Искусство проклинать - [21]
— Бюллетень бы такому клиенту подкинуть, — мечтательно добавляет Витька. — А как хотелось душой отдохнуть…
Тренькнул звонок и Дан вошёл в салон, стряхивая с рукавов дождевые капли.
— Вот они, легки на помине. И часа не прошло, — тихо бормочет Витька. — Бедняга, зря ты ходишь. Зря! Ничего тебе не обломится!
— Витя, заткнись пожалуйста, — понизив голос почти до шёпота, прошу я. — Не каркай!
— А я и не каркаю вовсе. Я крякаю: кря-кря, зря-зря.
Ашот всё-таки улыбается и, отставив на полку крошечный перламутровый кораблик с бирюзой, идёт за чайником.
Вблизи Дан выглядит не самым лучшим образом. Лицо осунулось, губы запеклись, под глазами — глубокие тени.
— Вот, решил зайти, посмотреть, как вы здесь — говорит он, окидывая нас взглядом.
— Мы здесь помаленьку. А вот ты, кажется, нездоров. Что, загрипповал?
— Нет, просто расклеился немного. К дождю ломает, что ли…
— К морозу. Снежно-талому и омерзительно южному — мрачно предрекаю я.
— Что? Ты о чём, Тина?
— Я говорю, что тебя ломает к морозу. Скоро будут заморозки. Ты кофе будешь?

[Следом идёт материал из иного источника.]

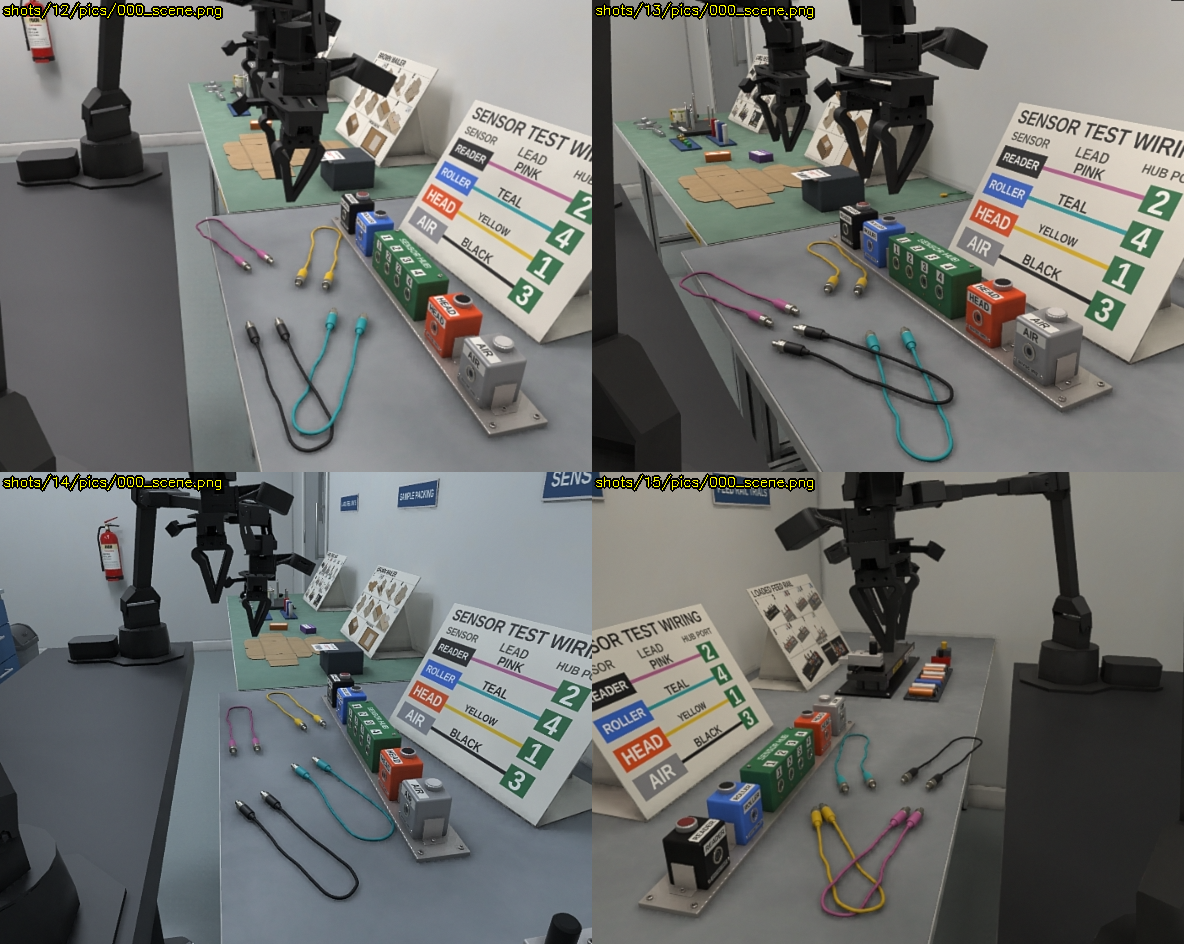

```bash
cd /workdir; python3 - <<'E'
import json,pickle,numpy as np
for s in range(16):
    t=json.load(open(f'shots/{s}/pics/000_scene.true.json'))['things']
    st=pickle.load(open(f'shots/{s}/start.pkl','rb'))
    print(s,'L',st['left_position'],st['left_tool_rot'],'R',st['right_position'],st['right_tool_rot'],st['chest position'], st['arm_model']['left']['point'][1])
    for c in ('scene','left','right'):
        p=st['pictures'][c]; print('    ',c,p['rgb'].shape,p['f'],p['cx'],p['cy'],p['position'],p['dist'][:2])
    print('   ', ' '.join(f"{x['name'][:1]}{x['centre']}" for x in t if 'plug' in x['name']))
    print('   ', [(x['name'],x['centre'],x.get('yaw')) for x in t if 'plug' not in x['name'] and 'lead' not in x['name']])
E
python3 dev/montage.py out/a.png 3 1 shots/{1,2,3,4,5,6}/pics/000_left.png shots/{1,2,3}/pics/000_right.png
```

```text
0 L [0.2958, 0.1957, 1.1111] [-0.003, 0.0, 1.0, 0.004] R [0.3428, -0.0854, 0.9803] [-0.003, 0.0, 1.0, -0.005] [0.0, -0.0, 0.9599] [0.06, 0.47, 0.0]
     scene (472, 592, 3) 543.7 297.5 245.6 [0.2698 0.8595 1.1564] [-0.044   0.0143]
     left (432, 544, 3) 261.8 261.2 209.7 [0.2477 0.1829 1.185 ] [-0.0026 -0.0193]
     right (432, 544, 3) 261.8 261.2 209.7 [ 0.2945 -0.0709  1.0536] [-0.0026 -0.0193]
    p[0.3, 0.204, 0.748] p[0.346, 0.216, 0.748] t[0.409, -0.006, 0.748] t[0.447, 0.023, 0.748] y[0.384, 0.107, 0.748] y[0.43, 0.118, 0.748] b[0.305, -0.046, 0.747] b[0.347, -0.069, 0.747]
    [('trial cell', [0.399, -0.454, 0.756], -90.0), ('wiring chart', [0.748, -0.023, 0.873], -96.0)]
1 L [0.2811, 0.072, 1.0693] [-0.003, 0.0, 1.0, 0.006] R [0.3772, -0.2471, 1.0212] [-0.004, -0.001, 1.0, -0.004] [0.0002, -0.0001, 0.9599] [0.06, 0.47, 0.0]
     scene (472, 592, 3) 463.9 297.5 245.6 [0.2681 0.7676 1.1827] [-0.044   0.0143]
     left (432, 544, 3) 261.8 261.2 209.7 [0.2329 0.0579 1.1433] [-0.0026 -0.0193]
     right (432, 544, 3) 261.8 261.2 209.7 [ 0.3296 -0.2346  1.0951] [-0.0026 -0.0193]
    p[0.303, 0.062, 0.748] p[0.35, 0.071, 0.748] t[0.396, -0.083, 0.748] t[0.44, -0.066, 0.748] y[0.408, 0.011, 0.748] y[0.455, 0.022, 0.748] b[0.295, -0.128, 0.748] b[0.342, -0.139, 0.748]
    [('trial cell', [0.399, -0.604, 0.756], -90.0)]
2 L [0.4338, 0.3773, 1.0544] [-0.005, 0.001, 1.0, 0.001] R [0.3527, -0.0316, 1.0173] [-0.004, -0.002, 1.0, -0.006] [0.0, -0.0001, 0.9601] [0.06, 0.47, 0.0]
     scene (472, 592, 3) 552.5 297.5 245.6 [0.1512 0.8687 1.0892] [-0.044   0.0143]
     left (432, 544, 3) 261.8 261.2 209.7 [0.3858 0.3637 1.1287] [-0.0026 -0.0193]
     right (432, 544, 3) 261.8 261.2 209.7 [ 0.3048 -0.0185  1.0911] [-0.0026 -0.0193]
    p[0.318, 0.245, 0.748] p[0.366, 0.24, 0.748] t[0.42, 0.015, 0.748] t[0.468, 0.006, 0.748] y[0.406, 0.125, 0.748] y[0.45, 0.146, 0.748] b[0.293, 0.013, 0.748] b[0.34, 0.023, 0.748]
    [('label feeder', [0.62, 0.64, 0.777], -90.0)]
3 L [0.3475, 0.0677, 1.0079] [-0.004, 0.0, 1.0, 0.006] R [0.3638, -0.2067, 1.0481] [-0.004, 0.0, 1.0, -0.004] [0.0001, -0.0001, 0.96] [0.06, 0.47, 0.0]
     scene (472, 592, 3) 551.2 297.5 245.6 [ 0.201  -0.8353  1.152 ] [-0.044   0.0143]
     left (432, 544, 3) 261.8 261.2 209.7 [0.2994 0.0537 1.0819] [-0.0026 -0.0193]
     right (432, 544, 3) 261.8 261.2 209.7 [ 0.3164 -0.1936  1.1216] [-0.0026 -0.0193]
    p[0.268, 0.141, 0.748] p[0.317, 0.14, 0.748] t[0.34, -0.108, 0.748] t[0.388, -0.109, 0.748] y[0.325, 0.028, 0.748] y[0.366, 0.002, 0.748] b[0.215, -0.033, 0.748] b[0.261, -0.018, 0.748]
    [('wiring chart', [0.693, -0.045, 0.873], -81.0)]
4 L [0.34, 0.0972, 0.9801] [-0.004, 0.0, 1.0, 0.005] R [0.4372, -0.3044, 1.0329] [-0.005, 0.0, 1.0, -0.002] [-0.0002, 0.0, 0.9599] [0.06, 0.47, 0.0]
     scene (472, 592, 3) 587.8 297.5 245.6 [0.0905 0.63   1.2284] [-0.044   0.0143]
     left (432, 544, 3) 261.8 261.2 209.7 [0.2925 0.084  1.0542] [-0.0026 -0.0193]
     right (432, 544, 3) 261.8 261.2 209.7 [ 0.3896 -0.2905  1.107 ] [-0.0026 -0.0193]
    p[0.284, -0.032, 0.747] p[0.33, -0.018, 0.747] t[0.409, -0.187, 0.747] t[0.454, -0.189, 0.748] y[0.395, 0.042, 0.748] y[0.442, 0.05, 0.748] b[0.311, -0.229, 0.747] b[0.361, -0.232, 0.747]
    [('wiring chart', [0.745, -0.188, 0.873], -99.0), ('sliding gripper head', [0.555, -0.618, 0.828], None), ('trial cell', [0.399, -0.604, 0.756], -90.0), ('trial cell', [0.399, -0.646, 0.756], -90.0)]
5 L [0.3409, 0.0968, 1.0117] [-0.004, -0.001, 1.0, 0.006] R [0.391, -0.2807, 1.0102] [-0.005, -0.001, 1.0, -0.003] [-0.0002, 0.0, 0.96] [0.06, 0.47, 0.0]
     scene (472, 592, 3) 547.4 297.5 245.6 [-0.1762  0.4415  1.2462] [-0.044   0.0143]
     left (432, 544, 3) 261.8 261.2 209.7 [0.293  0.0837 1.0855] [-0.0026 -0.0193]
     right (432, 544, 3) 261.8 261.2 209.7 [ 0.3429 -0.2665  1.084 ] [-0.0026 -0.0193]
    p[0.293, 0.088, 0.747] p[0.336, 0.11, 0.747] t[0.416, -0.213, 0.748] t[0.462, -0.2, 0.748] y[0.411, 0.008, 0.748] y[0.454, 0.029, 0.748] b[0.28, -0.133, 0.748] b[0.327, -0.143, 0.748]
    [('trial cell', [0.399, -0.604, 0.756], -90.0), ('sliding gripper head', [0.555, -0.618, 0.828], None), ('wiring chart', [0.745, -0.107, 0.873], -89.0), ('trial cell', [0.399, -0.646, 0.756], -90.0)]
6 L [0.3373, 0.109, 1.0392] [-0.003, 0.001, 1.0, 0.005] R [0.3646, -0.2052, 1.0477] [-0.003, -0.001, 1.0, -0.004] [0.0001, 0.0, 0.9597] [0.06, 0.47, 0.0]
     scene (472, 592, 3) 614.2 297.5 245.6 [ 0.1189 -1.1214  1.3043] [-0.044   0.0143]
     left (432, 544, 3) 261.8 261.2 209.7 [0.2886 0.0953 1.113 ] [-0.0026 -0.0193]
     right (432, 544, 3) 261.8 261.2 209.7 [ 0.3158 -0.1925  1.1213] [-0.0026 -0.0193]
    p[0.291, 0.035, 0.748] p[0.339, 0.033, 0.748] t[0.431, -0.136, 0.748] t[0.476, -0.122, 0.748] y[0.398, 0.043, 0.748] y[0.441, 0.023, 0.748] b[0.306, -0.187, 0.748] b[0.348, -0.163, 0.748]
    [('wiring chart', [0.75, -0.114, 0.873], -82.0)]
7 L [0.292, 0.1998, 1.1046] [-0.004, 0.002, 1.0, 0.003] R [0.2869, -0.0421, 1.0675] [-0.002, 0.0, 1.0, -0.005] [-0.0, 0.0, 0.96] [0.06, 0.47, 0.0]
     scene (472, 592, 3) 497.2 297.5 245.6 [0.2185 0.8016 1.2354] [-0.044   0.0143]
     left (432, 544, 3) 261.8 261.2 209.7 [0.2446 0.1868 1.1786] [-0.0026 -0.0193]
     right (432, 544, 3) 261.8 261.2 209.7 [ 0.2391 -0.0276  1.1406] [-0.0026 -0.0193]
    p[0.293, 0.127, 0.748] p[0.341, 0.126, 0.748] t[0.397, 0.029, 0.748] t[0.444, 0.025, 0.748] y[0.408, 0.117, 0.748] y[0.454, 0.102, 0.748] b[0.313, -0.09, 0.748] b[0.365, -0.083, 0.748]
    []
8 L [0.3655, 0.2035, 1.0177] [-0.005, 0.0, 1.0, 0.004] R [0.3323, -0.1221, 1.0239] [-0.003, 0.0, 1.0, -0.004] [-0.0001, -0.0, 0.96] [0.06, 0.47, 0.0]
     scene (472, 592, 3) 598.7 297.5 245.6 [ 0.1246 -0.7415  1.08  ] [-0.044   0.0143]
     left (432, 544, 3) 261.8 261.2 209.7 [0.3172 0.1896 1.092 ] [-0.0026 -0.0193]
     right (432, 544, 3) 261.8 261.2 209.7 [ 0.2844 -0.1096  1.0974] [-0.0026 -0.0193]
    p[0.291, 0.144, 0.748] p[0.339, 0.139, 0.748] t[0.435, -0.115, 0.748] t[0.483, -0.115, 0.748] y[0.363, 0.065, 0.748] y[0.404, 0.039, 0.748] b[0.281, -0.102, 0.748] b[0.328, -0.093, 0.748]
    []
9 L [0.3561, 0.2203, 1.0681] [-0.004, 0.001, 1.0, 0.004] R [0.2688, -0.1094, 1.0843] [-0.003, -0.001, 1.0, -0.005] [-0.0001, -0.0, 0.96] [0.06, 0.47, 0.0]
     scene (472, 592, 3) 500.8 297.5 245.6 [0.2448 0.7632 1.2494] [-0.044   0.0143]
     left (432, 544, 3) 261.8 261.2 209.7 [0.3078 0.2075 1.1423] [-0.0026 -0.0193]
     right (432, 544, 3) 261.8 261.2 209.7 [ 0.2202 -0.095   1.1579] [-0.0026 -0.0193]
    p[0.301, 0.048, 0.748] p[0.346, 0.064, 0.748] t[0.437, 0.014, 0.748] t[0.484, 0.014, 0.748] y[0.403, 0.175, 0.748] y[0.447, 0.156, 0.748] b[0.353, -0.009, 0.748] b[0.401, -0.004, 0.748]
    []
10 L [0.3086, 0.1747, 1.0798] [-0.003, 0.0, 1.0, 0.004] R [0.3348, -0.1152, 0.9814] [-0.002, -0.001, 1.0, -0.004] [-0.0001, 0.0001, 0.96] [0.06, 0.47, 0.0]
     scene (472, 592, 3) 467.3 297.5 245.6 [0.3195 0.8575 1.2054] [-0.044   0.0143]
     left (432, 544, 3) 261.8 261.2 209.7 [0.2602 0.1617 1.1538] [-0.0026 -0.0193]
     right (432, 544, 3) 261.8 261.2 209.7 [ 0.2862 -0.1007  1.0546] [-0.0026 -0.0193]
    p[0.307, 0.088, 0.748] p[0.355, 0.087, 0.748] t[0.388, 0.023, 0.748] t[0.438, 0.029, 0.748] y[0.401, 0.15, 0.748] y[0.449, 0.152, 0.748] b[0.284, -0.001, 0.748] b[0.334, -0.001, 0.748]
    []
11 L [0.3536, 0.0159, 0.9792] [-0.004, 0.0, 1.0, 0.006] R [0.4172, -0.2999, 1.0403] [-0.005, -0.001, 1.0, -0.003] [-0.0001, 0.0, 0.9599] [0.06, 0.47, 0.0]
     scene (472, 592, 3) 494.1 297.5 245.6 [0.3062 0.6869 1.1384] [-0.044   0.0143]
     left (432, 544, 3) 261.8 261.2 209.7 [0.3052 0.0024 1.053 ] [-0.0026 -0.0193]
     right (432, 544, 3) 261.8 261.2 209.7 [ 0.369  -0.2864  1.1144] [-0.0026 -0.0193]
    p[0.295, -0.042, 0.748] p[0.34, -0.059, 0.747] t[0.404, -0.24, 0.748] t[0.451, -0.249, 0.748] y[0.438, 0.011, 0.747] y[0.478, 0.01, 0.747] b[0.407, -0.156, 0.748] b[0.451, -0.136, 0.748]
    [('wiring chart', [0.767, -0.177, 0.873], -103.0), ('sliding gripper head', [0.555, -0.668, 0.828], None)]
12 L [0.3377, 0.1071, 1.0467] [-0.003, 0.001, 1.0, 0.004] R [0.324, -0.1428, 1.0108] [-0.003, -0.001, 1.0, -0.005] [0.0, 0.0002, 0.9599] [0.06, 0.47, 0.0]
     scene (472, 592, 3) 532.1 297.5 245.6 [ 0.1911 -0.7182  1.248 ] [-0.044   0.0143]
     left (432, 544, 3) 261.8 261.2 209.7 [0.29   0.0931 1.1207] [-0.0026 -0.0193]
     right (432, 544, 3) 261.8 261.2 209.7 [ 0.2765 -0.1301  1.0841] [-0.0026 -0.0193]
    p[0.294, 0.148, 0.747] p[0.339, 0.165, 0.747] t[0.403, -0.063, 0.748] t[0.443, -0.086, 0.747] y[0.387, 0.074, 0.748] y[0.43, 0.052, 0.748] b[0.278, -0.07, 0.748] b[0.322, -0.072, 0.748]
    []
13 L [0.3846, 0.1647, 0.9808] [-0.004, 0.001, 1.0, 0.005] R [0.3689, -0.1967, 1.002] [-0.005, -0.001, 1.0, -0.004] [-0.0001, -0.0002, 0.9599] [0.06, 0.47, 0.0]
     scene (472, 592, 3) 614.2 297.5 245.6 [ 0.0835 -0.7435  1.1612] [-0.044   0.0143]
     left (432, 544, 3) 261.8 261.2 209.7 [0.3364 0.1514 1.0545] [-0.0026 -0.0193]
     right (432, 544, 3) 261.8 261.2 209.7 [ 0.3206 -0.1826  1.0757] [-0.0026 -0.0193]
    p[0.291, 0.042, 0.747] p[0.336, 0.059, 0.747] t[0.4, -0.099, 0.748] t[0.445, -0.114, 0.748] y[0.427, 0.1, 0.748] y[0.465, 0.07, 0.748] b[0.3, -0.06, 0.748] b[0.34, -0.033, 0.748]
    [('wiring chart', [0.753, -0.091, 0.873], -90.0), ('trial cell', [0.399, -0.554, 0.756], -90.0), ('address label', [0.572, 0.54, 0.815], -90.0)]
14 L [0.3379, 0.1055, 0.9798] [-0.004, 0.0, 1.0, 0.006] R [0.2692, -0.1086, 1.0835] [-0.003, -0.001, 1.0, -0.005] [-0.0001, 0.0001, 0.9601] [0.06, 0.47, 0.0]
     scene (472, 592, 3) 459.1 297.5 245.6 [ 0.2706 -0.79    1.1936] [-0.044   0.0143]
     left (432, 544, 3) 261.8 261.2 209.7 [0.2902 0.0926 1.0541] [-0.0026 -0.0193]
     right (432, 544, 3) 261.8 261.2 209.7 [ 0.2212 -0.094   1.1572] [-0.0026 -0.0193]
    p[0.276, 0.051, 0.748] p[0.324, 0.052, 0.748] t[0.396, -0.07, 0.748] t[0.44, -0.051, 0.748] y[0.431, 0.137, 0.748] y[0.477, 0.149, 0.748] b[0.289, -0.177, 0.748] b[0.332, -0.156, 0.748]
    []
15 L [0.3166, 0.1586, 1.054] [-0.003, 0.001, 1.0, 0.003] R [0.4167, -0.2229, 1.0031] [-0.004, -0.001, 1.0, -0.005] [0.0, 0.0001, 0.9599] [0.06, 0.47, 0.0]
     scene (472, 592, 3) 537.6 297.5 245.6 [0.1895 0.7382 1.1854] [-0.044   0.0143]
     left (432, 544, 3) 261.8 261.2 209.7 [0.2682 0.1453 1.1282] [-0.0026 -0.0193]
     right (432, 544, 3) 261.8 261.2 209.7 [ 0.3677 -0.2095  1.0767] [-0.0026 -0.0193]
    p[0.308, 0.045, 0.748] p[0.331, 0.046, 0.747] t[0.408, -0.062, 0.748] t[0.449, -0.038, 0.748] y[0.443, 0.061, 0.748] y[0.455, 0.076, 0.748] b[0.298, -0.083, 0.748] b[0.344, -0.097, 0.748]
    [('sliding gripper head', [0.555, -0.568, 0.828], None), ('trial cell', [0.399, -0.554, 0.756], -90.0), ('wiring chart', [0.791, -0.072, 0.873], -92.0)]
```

— Лучше чай. Ты сводку слушала?
— У меня свои сводки. Садись поближе к батарее, а то синий весь. Куртку давай.
— Спасибо, я сам… — он накидывает куртку на спинку стула и поворачивает к радиатору: А что значит «свои сводки», Тина?
— Думаешь, кроме тебя больше никто не воевал, нигде и никогда? У всех нынче боевые раны ноют. Мои детские переломы тоже.
Дан чуть построжел лицом, но сказал мягко, успокаивающе: Тина, детские переломы это не боевые раны.
Лучше бы он этого не делал! На фоне хлопотного и пасмурного дня замаячил призрак Олега Зотова и дурная волна раздражения понесла меня на всех парусах в неизвестном направлении.
— Ещё какие боевые! Самые настоящие боевые ранения имени детского дома Радуга. Семь переломов и трещин, не считая вывихов и сотрясений…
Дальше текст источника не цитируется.